Küss mich bitte!
Die Franzosen gelten allgemein als Meister der Romantik. Das spiegelt sich auch häufig in ihren Filmen (Küss mich bitte!) wieder, die oftmals eine sehr zarte, romantische Ader aufweisen und zum Schwelgen und Träumen einladen. Aber die Franzosen sind auch Meister im Quatschen, und nicht selten ist es das pausenlose Gelaber, das einem so manche romantische Story verleiden kann. Emmanuel Mouret ist ein junger Filmemacher, dessen bisherige Arbeiten bis auf den Kurzfilm „Lauf doch einfach nackt rum“ dem deutschen Publikum bislang vorenthalten blieben. Mit seinem vierten Spielfilm als Regisseur will er sich als Meister der Romantik präsentieren, wird dabei aber zum Meister des Quatschens.
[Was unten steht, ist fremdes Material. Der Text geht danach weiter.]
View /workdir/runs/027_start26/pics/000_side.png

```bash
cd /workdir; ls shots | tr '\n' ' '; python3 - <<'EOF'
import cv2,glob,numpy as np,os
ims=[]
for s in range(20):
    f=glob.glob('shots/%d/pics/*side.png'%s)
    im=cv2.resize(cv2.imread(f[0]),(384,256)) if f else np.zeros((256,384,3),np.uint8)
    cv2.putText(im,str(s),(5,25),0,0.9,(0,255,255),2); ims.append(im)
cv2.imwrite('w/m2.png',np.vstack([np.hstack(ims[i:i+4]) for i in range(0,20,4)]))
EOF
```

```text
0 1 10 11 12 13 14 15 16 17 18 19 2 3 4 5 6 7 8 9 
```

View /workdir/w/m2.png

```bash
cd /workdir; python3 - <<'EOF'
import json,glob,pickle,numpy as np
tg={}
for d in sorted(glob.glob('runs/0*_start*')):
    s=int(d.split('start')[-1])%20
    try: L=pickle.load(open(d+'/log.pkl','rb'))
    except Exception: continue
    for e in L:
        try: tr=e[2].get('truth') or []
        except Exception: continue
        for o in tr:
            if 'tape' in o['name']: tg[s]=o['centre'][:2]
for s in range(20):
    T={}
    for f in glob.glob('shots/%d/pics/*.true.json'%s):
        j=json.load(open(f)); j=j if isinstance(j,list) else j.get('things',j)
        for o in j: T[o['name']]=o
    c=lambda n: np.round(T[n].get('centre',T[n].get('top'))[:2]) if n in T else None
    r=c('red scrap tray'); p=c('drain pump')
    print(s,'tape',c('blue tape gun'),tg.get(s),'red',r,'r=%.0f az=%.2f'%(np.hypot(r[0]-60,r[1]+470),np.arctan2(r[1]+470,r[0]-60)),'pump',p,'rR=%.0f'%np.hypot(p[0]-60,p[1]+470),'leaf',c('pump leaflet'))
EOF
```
Ausgangspunkt für seine Geschichte ist die zufällige Begegnung zweier junger Menschen in Nantes, die sich sehr schnell gut miteinander verstehen. Als er von ihr einen Kuss einfordert, verweigert sie ihm diesen und verweist auf eine unrühmliche Begebenheit in ihrem Bekanntenkreis, wo aus einer sehr guten Freundschaft Liebe erwuchs und Probleme mit sich brachte, weil beide Beteiligten eigentlich bereits vergeben waren. Die Rückblenden in diese Vorgeschichte machen einen Großteil der Handlung aus. Mouret hat sich hier selbst als besten Freund von Virginie Ledoyen („8 Frauen“) in der Rolle der Julie inszeniert, von der er körperliche Zuneigung erbittet. Diese ganze Episode ist so unglaublich langatmig und prüde inszeniert, dass man viel eher einen Regiegreis als einen Nachwuchsregisseur dahinter vermuten könnte. Die beiden Protagonisten reden munter um den heißen Brei herum, sind schwer bemüht, alles richtig zu machen und sollen in diesem Verhalten offensichtlich komisch wirken. Doch das alles wirkt viel eher peinlich und man beginnt schon bald, sich das Ende dieser Spielereien herbeizusehnen. Ein furchtbar kompliziert erzähltes Liebeswirrwarr, das schlussendlich doch nur eine hundsgewöhnliche Geschichte zu bieten hat.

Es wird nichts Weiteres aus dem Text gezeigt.